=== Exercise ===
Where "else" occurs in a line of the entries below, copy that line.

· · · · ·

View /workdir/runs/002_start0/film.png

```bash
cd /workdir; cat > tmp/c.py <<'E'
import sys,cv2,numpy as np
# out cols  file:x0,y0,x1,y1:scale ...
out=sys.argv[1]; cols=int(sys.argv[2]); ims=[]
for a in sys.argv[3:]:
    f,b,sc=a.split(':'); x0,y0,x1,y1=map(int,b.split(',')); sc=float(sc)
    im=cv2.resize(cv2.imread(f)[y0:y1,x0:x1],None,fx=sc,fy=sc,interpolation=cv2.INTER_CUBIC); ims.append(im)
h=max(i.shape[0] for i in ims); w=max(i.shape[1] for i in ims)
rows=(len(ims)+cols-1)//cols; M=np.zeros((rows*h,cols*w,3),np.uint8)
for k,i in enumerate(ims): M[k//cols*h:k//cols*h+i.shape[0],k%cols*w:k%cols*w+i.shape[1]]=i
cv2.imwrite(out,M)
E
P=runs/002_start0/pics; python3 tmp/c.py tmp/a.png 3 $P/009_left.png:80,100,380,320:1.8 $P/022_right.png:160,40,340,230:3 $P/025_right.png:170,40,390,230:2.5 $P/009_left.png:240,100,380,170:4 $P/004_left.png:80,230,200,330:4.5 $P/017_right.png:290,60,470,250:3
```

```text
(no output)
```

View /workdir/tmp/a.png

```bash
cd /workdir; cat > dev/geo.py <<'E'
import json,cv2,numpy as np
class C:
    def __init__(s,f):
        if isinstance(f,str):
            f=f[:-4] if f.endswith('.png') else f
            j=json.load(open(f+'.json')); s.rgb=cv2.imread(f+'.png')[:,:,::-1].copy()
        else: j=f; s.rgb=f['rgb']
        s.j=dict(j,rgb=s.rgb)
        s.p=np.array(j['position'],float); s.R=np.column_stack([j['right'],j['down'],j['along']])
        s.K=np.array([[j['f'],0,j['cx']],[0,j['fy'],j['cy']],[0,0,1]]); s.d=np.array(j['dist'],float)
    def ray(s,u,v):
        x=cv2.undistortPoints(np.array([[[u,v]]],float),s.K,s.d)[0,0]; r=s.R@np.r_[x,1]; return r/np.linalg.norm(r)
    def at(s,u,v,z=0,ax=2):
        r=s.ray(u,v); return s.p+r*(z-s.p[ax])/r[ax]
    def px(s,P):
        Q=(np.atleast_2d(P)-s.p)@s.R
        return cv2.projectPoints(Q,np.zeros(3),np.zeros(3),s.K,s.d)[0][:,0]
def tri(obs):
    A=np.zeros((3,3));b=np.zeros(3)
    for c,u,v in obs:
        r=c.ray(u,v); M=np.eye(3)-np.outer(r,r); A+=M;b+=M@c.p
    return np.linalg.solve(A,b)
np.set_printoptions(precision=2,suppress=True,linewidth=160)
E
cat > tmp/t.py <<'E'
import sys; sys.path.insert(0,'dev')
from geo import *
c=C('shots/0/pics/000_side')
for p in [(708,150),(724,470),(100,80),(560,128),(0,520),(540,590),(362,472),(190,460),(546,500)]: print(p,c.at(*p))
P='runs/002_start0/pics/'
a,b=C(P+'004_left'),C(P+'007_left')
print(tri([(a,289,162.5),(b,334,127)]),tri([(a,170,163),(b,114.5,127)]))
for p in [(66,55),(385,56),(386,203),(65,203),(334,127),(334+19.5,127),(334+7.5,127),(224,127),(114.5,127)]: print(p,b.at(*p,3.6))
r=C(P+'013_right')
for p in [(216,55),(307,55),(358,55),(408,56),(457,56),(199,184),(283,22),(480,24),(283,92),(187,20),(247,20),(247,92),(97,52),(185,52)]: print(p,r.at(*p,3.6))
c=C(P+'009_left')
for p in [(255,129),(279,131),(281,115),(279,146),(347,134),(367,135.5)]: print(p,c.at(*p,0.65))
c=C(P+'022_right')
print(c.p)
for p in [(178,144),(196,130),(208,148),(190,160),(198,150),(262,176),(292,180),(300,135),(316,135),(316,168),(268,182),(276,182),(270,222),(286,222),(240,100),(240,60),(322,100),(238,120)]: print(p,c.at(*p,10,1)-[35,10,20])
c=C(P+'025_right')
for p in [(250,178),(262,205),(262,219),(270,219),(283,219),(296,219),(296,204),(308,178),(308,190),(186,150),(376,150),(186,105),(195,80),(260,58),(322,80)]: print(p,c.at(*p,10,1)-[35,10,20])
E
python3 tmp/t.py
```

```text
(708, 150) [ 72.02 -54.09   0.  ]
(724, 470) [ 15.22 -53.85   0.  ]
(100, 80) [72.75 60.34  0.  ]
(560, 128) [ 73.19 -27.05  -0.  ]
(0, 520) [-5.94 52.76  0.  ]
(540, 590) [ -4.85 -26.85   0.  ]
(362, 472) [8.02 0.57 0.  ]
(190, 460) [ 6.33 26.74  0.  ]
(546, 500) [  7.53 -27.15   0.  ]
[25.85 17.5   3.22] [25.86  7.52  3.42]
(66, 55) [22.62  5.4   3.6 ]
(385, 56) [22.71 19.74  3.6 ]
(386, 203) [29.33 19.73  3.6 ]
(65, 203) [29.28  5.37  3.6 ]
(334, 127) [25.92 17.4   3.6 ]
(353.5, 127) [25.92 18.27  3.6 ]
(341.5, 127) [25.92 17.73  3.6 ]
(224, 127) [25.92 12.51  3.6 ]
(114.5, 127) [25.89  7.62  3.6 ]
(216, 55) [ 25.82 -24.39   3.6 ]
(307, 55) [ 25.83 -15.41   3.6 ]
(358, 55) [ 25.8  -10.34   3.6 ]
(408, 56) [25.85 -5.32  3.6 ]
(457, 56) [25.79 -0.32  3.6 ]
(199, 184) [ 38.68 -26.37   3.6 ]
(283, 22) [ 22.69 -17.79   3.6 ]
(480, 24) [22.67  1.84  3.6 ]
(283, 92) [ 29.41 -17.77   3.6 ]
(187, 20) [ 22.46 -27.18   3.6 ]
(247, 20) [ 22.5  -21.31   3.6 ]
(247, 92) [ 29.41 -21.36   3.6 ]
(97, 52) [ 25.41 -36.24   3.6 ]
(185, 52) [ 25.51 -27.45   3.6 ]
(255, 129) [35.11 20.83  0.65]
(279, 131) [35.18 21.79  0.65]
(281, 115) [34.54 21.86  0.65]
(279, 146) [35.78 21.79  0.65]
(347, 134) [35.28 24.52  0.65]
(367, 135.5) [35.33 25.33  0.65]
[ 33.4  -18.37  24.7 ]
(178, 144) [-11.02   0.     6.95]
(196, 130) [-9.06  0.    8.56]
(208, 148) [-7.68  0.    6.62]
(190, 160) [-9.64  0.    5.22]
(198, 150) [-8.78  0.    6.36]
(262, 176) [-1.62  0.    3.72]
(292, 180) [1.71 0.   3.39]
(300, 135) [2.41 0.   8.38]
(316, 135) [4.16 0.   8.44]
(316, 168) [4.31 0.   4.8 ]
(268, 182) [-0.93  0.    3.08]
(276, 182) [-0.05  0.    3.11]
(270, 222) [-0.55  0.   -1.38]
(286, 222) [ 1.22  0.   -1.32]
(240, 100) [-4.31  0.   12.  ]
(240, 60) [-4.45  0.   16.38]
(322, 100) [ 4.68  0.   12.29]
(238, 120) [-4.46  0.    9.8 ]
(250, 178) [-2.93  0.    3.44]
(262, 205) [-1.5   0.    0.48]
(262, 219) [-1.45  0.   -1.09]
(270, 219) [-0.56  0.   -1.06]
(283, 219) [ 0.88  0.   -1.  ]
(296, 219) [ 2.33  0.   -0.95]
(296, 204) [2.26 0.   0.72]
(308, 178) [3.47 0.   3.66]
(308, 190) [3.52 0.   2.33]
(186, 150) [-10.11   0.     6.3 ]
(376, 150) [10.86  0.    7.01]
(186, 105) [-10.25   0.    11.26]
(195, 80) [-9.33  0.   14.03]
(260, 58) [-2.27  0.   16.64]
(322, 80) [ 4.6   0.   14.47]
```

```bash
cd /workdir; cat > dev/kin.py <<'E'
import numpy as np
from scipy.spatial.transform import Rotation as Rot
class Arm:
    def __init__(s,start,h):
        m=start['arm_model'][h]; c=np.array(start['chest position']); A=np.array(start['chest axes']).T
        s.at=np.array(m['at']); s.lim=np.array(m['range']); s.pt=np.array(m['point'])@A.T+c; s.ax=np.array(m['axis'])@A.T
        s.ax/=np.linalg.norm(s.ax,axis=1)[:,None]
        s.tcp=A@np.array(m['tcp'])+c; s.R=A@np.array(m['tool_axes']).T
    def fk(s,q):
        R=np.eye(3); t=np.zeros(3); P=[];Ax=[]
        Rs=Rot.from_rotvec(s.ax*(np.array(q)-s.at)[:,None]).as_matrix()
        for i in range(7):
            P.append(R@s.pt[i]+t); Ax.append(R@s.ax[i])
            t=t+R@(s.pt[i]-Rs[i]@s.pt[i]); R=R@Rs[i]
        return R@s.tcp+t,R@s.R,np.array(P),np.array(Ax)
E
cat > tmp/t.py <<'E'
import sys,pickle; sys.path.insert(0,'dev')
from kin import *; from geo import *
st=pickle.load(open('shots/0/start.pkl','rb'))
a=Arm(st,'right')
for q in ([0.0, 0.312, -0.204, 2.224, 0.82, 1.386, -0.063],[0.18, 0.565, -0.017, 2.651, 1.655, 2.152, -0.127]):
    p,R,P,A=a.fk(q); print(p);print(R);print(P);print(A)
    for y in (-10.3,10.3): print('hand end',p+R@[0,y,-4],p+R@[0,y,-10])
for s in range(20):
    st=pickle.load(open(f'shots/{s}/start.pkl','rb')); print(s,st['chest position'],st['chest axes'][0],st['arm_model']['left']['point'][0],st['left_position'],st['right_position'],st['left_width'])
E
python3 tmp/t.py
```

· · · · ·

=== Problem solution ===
            f=f[:-4] if f.endswith('.png') else f
        else: j=f; s.rgb=f['rgb']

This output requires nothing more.